Tutte le province del Lazio registrano un valore positivo e superiore alla media nazionale (+0,52%), con Roma capofila in Italia. Nel 2018, nel dettaglio, la crescita del numero delle imprese è stata del +1,02% a Frosinone (489 imprese in più), del +0,81% a Latina (467 imprese in più), del +0,59% a Rieti (89 imprese in più), del +0,69% a Viterbo (260 imprese in più), con Roma che ha registrato un +1,81% (8.916 imprese in più), il tasso di crescita più alto tra le varie province, più del triplo rispetto alla media Italia.

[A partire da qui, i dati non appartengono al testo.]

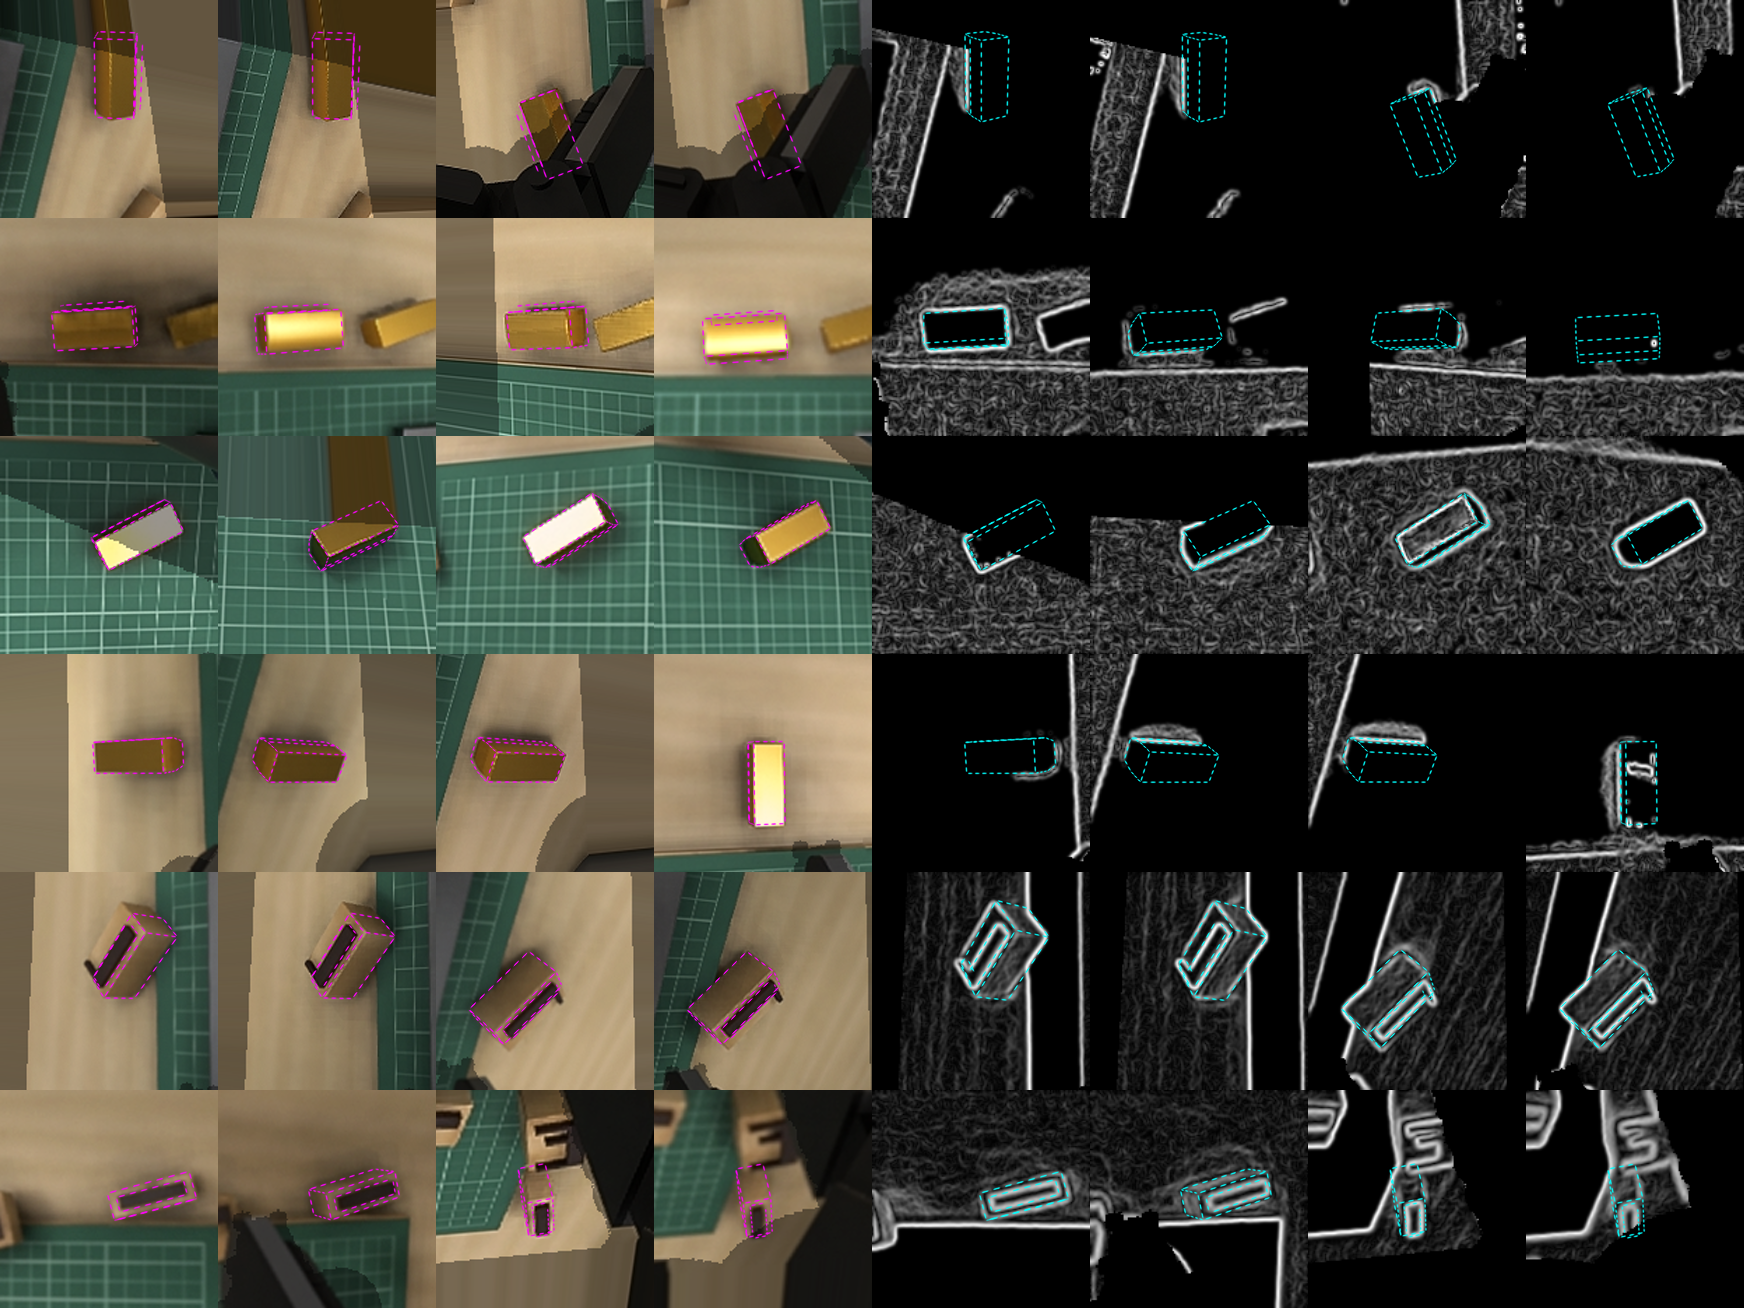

“I dati diffusi oggi nel report di Unioncamere/Infocamere- sottolinea il presidente di Unioncamere Lazio, Lorenzo Tagliavanti– confermano la nostra regione prima per dinamicità imprenditoriale. Tutte le province del Lazio registrano una crescita del numero delle imprese positiva e superiore alla media nazionale. Dati sicuramente confortanti e da consolidare, ma non bisogna dimenticare che il sistema economico regionale e di Roma, in particolare, è stato colpito duramente dalla crisi. Una crisi lunga e pesante che non ha bloccato l’aumento del numero di lavoratori e delle imprese, ma ha impedito – finora – un percorso di vera rinascita economica generando una crescita imprenditoriale e occupazionale a basso valore, con un impatto negativo sul versante della qualità del lavoro e della sua capacità di produrre reddito. Su questo dobbiamo impegnarci senza pause”.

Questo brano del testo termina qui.